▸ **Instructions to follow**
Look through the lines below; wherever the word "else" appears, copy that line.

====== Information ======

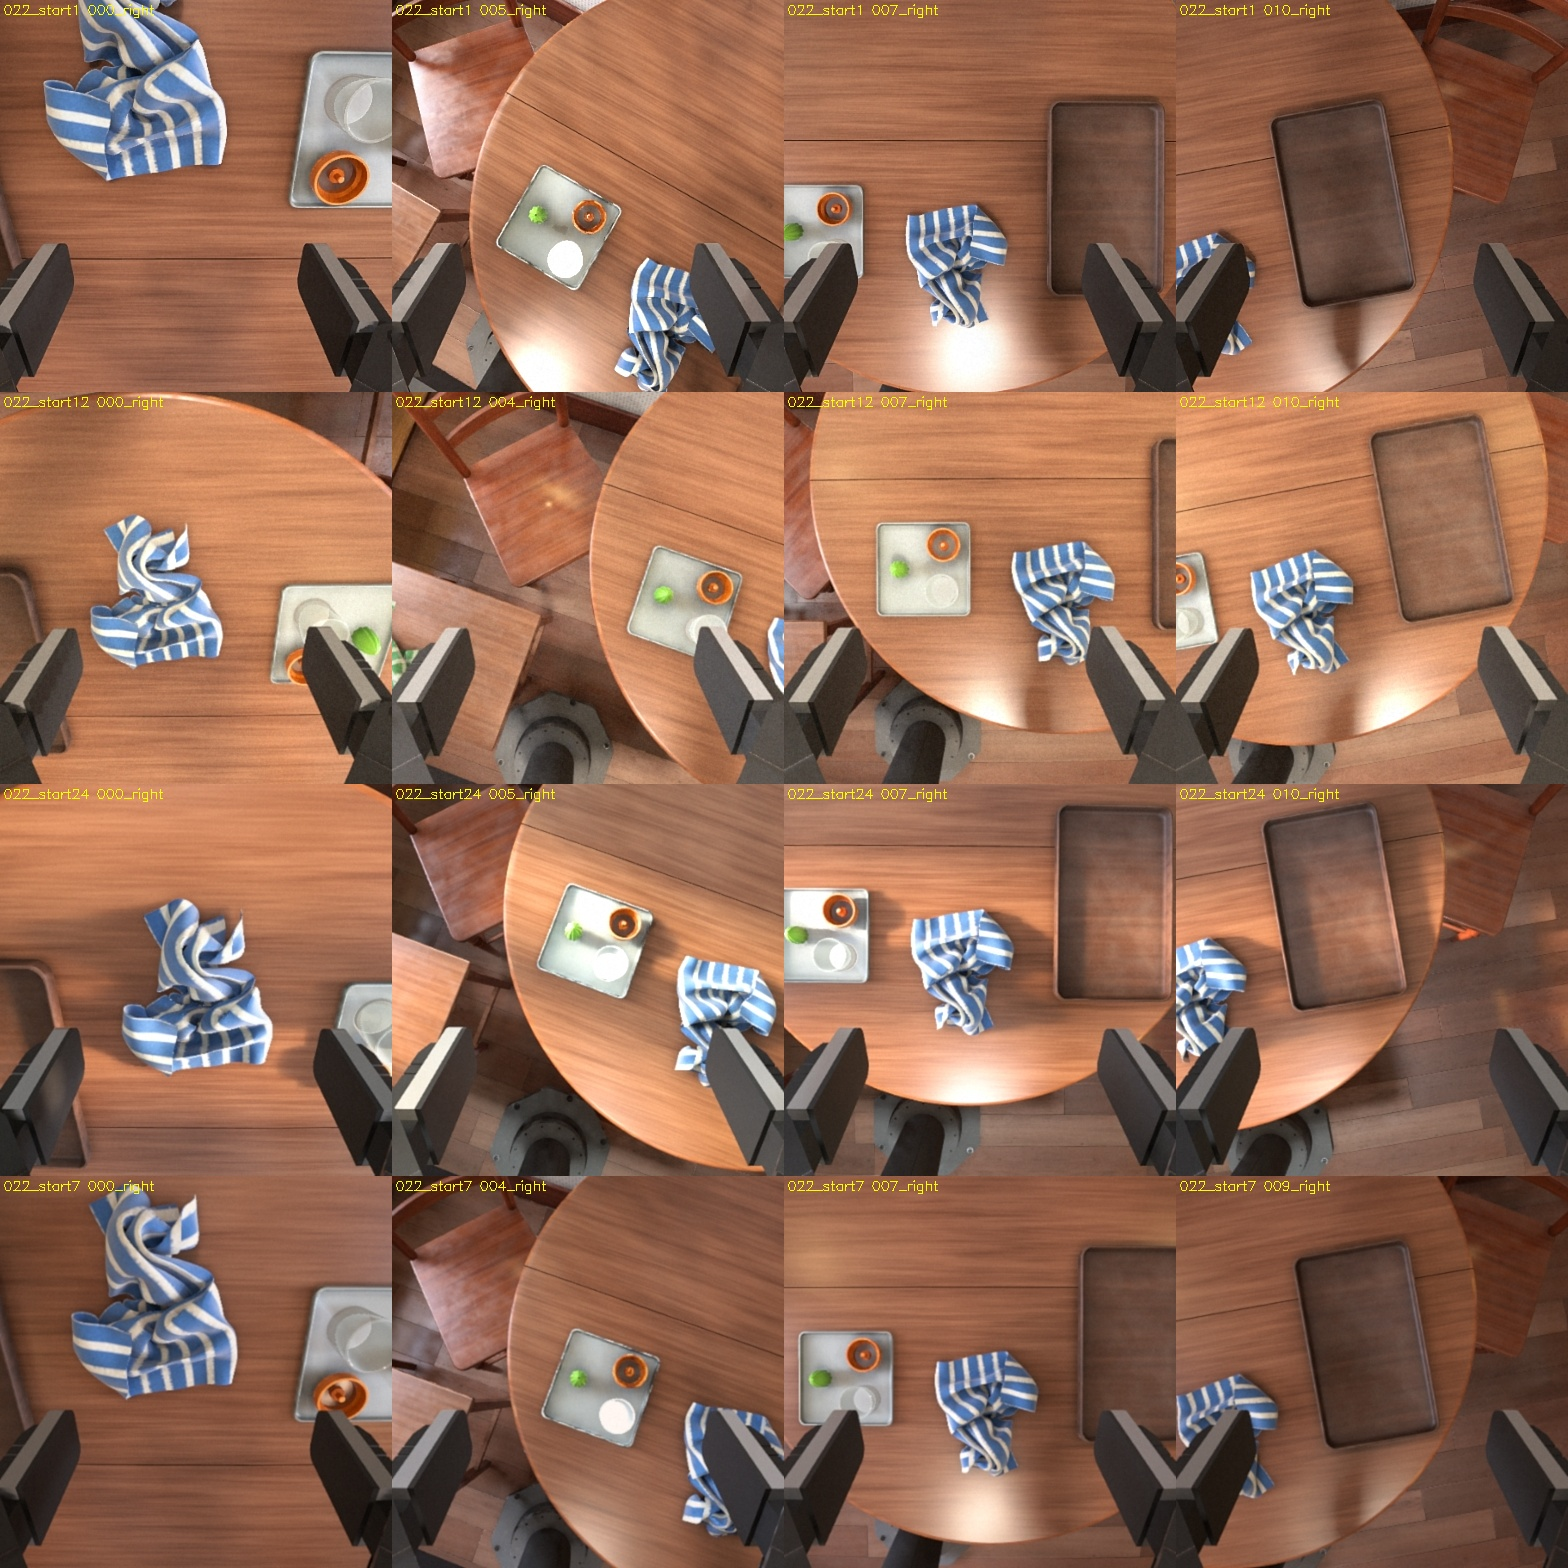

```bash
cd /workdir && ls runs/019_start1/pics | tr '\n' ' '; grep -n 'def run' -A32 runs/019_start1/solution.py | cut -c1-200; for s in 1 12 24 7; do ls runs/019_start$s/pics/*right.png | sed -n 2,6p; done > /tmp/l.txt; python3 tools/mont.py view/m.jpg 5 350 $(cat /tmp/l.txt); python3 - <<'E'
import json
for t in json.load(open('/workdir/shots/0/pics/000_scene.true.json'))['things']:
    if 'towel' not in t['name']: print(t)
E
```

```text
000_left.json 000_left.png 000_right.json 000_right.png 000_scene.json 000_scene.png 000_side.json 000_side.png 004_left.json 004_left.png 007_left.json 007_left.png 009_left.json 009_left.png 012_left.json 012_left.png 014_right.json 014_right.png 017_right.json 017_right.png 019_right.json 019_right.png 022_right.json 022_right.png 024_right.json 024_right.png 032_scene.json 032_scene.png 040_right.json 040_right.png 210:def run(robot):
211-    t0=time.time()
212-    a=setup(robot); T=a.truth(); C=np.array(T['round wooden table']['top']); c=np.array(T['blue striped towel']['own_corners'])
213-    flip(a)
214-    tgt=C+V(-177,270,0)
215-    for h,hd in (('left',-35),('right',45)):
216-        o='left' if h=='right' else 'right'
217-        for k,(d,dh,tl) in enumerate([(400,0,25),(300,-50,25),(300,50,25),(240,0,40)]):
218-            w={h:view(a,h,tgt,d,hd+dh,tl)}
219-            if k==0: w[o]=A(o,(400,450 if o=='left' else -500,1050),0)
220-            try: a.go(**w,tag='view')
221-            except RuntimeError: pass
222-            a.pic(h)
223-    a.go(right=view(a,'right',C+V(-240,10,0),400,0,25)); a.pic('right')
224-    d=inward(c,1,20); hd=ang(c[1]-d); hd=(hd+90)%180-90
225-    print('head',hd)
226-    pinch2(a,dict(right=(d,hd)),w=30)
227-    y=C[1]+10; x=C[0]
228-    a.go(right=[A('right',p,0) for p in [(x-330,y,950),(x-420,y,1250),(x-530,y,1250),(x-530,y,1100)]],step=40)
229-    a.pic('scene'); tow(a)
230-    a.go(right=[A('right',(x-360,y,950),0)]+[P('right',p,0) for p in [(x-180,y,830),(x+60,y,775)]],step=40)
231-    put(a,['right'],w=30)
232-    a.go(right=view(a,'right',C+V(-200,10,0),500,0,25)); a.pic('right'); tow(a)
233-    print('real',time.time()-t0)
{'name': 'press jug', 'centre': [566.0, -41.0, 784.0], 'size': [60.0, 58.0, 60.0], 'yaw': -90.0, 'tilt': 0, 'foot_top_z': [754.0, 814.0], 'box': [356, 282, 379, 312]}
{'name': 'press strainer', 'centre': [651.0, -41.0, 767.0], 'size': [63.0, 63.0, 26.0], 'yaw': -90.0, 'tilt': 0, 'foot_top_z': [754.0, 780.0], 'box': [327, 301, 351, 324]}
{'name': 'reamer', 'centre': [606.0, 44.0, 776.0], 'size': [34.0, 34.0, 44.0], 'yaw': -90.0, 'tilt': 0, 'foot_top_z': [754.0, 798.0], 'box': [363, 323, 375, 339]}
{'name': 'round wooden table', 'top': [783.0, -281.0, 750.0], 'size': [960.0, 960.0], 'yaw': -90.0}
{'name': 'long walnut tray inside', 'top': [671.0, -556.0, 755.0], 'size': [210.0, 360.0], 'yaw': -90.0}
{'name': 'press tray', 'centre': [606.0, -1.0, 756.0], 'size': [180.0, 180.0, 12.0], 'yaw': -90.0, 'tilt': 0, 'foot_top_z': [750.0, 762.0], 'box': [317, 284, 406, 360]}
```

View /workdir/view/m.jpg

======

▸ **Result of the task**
216-        o='left' if h=='right' else 'right'
219-            if k==0: w[o]=A(o,(400,450 if o=='left' else -500,1050),0)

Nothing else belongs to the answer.